He shook his head sadly. "I glanced over it," said he. "Honestly, I cannot congratulate you upon it. Detection is, or ought to be, an exact science, and should be treated in the same cold and unemotional manner. You have attempted to tinge it with romanticism, which produces much the same effect as if you worked a love-story or an elopement into the fifth proposition of Euclid."
"But the romance was there," I remonstrated. "I could not tamper with the facts."
"Some facts should be suppressed, or at least a just sense of proportion should be observed in treating them. The only point in the case which deserved mention was the curious analytical reasoning from effects to causes by which I succeeded in unraveling it."
I was annoyed at this criticism of a work which had been specially designed to please him. I confess, too, that I was irritated by the egotism which seemed to demand that every line of my pamphlet should be devoted to his own special doings. More than once during the years that I had lived with him in Baker Street I had observed that a small vanity underlay my companion's quiet and didactic manner. I made no remark, however, but sat nursing my wounded leg. I had a Jezail bullet through it some time before, and, though it did not prevent me from walking, it ached wearily at every change of the weather.
"My practice has extended recently to the Continent," said Holmes, after a while, filling up his old brier-root pipe.
"I was consulted last week by Francois Le Villard, who, as you probably know, has come rather to the front lately in the French detective service. He has all the Celtic power of quick intuition, but he is deficient in the wide range of exact knowledge which is essential to the higher developments of his art. The case was concerned with a will, and possessed some features of interest. I was able to refer him to two parallel cases, the one at Riga in 1857, and the other at St. Louis in 1871, which have suggested to him the true solution. Here is the letter which I had this morning acknowledging my assistance." He tossed over, as he spoke, a crumpled sheet of foreign notepaper. I glanced my eyes down it, catching a profusion of notes of iration, with stray "magnifiques," "coup-de-maitres," and "tours-de-force," all testifying to the ardent iration of the Frenchman. "He speaks as a pupil to his master," said I.

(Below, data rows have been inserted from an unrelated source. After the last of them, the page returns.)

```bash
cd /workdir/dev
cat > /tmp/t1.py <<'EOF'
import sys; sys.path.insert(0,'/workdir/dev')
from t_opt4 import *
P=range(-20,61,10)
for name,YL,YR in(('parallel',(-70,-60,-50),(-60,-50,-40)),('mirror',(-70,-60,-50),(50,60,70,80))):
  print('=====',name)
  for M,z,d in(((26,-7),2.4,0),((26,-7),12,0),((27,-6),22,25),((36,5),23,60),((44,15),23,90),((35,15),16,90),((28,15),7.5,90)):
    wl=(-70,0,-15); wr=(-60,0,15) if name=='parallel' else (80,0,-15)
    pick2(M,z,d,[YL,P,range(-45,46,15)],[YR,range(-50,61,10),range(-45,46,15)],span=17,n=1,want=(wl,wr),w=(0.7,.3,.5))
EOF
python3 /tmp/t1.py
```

"Oh, he rates my assistance too highly," said Sherlock Holmes, lightly. "He has considerable gifts himself. He possesses two out of the three qualities necessary for the ideal detective. He has the power of observation and that of deduction. He is only wanting in knowledge; and that may come in time. He is now translating my small works into French."
"Your works?"
"Oh, didn't you know?" he cried, laughing. "Yes, I have been guilty of several monographs. They are all upon technical subjects. Here, for example, is one 'Upon the Distinction between the Ashes of the Various Tobaccoes.' In it I enumerate a hundred and forty forms of cigar-, cigarette-, and pipe-tobacco, with colored plates illustrating the difference in the ash. It is a point which is continually turning up in criminal trials, and which is sometimes of supreme importance as a clue. If you can say definitely, for example, that some murder has been done by a man who was smoking an Indian lunkah, it obviously narrows your field of search. To the trained eye there is as much difference between the black ash of a Trichinopoly and the white fluff of bird's-eye as there is between a cabbage and a potato."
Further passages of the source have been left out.